Logosentrizm ve Diplomatik Sinyal Nedir?
Logosentrizm ve Diplomatik Sinyal Nedir?
Ayşegül Elif ÇAYCI
Costas Constantinou, çalışmalarında yukarıda da belirttiğim gibi, “gastronomi diplomasisi” olarak adlandırdığı kavramı tartışmaktadır. Constantinou, çalışmalarında diplomasiye tarihsel açıdan incelerken yemek konusunu diplomasinin bir yüzü olarak görmektedir.
Yemek, diplomasi alanının aktif bir aracı değildir. Diğer bir ifadeyle yemek, diplomatik faaliyetlerin olası etki düzeylerini arttırma veya eksiltme noktasında belirleyici bir unsur değil; sadece törensel pratiklerin bir parçasını oluşturmaktadır.
Gastronomi ve diplomasiyi Gastronomi araştırmalarında birlikte düşünürken, bunların kullanımlarını hem özel hem kamusal, yerel ve uluslararası olmak üzere bir topluluk odağı olarak düşünmeliyiz (Constantinou, 1996, s. 126).
Aristoteles, müştereklik yaratılması konusunda Logosentrizm ve Diplomatik Sinyal Nedir? birlikte yemek yeme kültürünün öneminden söz etmektedir. Yani; arkadaşlarla ya da düşmalarla bir yemeği paylaşmak, bağları güçlendirmeye ve düşmanlığı azaltmaya hizmet etmektedir.
Ragnar Numelin, Batılı olmayan toplumlardan söz ederken, kan ve süt paylaşımı ritüelleri gibi çeşitli toplum inşa etme uygulamalarından söz etmektedir. Bu uygulamalar, içgüdüsel bir kardeşlik duygusu yaratmanın yanı sıra, düşmanlığın sona ermesini ve dayanışmanın başlangıcını ifade etmek için düzenlenen büyük festivaller düzenlendiğinden söz etmektedir (Numelin, 1950, s. 200-208).
Constantinou, gastronominin diplomaside kullanımını “logosentrik olmayan iletişim biçimi” olarak, yani işlevsellik için sözlere ihtiyaç duymayan bir iletişim biçimi olarak tanımlamaktadır.
Bu kavram, Raymond Cohen’in sözlü diplomatik sinyalleme üzerine gerçekleştirdiği çalışmalarında karşımıza çıkmaktadır. Cohen, sözel olmayan iletişimi, bir devletin kendi vatandaşlarına ya da diğer devletlere uluslararası bir konuyla ilgili bilgi aktarması şeklinde olmak üzere iki açıdan ele almaktadır (Cohen, 1987, s. 19).
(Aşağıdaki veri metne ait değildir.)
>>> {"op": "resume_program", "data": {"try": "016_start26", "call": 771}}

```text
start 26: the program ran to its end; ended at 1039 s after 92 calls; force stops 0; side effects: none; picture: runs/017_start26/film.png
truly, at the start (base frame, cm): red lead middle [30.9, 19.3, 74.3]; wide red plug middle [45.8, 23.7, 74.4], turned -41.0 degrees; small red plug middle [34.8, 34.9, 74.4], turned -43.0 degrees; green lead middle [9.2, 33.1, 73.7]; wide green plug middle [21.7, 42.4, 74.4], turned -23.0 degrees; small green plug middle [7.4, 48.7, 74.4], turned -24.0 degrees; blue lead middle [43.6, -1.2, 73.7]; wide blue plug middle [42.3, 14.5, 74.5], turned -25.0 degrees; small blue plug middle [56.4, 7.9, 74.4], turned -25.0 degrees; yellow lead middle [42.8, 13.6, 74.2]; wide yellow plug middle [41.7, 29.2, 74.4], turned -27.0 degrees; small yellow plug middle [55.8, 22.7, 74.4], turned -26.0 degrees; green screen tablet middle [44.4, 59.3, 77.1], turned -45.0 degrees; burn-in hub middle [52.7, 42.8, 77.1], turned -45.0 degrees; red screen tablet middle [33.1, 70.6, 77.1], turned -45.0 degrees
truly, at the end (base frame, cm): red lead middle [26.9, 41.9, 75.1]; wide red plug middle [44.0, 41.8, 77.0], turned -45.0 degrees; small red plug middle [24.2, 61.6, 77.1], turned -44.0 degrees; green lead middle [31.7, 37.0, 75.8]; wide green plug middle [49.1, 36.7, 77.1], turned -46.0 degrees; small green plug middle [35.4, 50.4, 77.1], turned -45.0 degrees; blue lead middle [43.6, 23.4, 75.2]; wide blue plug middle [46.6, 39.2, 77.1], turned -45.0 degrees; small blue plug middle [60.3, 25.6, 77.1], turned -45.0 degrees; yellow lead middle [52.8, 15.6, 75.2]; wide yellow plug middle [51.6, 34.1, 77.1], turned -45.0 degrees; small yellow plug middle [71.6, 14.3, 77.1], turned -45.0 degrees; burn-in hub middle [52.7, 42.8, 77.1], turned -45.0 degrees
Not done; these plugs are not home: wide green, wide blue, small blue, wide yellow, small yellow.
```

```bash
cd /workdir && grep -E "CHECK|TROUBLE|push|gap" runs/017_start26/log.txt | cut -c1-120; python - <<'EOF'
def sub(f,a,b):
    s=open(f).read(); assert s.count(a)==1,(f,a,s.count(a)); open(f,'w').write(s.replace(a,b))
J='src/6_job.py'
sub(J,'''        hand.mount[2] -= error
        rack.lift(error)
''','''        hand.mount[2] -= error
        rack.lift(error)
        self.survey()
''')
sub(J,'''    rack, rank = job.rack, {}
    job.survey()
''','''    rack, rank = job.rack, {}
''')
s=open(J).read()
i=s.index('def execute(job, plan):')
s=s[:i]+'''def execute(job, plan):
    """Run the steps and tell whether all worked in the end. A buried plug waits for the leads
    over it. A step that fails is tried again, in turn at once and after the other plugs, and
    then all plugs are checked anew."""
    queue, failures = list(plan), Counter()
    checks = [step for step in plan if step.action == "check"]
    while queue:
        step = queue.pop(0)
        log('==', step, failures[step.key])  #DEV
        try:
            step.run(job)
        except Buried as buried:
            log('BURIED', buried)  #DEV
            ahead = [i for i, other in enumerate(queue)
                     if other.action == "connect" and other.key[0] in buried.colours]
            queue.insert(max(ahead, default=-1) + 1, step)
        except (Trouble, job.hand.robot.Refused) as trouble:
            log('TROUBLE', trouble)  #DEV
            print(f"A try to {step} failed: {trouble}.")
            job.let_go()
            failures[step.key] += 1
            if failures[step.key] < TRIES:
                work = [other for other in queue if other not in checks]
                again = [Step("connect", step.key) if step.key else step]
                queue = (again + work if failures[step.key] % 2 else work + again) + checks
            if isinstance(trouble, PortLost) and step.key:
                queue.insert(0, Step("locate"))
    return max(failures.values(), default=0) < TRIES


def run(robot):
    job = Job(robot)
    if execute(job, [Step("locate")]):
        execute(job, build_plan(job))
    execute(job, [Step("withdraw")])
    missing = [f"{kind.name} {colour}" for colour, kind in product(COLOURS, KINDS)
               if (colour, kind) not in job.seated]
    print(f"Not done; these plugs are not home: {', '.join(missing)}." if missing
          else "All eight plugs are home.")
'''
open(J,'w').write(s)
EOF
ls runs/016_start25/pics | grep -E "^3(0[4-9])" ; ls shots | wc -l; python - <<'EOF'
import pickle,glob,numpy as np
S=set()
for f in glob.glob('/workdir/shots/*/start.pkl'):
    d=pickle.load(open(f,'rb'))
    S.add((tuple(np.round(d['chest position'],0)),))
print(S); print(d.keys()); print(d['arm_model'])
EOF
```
Bu durum gastro diplomasiyle ilgili konularda belirgin bir biçimde gözlemlenebilmektedir. Diplomatlar ve diğer ülke temsilcileri arasında gerçekleşen yemeklerde veya sosyal yardım programı kapsamında verilen yemeklerde sözlü olmayan bir aktarım gerçekleşmektedir. Cohen’in belirttiği gibi, altta yatan diplomatik sinyal, aslında niyetin ne olduğunun bir göstergesidir.
Gasto diplomasi bir diğer ifadeyle yemek diplomasisi, kelimelerin ortadan kalkmasıyla birlikte daha güçlü bir iletişim aracı olarak hizmet etmektedir. Dil, tek başına göreceli olmakla birlikte belirsizdir. Ancak dil, beden dili ile birlikte kullanıldığında anlaşılır bir hikaye anlatmaktadır.
Bununla birlikte, özel olarak politik amaçlarla gerçekleştirilen bir gastro diplomasi faaliyeti, açık ya da belirsiz bir biçimde bir diplomatın taleplerini ortaya koymak için gerçekleştirilmektedir.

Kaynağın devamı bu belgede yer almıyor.